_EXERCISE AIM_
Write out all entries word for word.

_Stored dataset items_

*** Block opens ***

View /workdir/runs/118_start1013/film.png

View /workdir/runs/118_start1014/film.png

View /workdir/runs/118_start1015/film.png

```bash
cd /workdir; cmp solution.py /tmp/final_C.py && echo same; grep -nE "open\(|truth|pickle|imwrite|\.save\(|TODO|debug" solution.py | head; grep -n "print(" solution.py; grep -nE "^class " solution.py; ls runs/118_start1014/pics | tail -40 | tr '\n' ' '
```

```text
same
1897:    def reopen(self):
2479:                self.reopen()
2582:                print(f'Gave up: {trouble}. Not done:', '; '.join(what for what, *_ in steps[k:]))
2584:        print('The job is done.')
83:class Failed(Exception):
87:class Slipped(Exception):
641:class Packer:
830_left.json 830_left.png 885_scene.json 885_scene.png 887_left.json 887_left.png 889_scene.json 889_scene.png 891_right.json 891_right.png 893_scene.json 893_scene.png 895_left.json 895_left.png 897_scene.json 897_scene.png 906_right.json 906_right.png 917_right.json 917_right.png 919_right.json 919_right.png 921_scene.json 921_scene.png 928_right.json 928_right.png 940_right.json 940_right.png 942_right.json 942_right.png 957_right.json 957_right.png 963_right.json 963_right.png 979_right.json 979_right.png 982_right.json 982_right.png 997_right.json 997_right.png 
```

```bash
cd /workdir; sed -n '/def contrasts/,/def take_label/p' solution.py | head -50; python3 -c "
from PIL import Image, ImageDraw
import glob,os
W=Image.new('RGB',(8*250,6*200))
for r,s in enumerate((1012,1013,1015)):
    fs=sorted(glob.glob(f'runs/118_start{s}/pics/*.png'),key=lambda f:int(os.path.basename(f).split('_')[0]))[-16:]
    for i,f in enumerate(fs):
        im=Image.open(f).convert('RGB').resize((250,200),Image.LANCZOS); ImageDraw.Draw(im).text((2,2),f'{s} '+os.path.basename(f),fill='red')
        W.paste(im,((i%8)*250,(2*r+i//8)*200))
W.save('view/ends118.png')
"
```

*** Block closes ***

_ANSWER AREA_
View /workdir/runs/118_start1013/film.png

View /workdir/runs/118_start1014/film.png

View /workdir/runs/118_start1015/film.png

```bash
cd /workdir; cmp solution.py /tmp/final_C.py && echo same; grep -nE "open\(|truth|pickle|imwrite|\.save\(|TODO|debug" solution.py | head; grep -n "print(" solution.py; grep -nE "^class " solution.py; ls runs/118_start1014/pics | tail -40 | tr '\n' ' '
```

```text
same
1897:    def reopen(self):
2479:                self.reopen()
2582:                print(f'Gave up: {trouble}. Not done:', '; '.join(what for what, *_ in steps[k:]))
2584:        print('The job is done.')
83:class Failed(Exception):
87:class Slipped(Exception):
641:class Packer:
830_left.json 830_left.png 885_scene.json 885_scene.png 887_left.json 887_left.png 889_scene.json 889_scene.png 891_right.json 891_right.png 893_scene.json 893_scene.png 895_left.json 895_left.png 897_scene.json 897_scene.png 906_right.json 906_right.png 917_right.json 917_right.png 919_right.json 919_right.png 921_scene.json 921_scene.png 928_right.json 928_right.png 940_right.json 940_right.png 942_right.json 942_right.png 957_right.json 957_right.png 963_right.json 963_right.png 979_right.json 979_right.png 982_right.json 982_right.png 997_right.json 997_right.png 
```

```bash
cd /workdir; sed -n '/def contrasts/,/def take_label/p' solution.py | head -50; python3 -c "
from PIL import Image, ImageDraw
import glob,os
W=Image.new('RGB',(8*250,6*200))
for r,s in enumerate((1012,1013,1015)):
    fs=sorted(glob.glob(f'runs/118_start{s}/pics/*.png'),key=lambda f:int(os.path.basename(f).split('_')[0]))[-16:]
    for i,f in enumerate(fs):
        im=Image.open(f).convert('RGB').resize((250,200),Image.LANCZOS); ImageDraw.Draw(im).text((2,2),f'{s} '+os.path.basename(f),fill='red')
        W.paste(im,((i%8)*250,(2*r+i//8)*200))
W.save('view/ends118.png')
"
```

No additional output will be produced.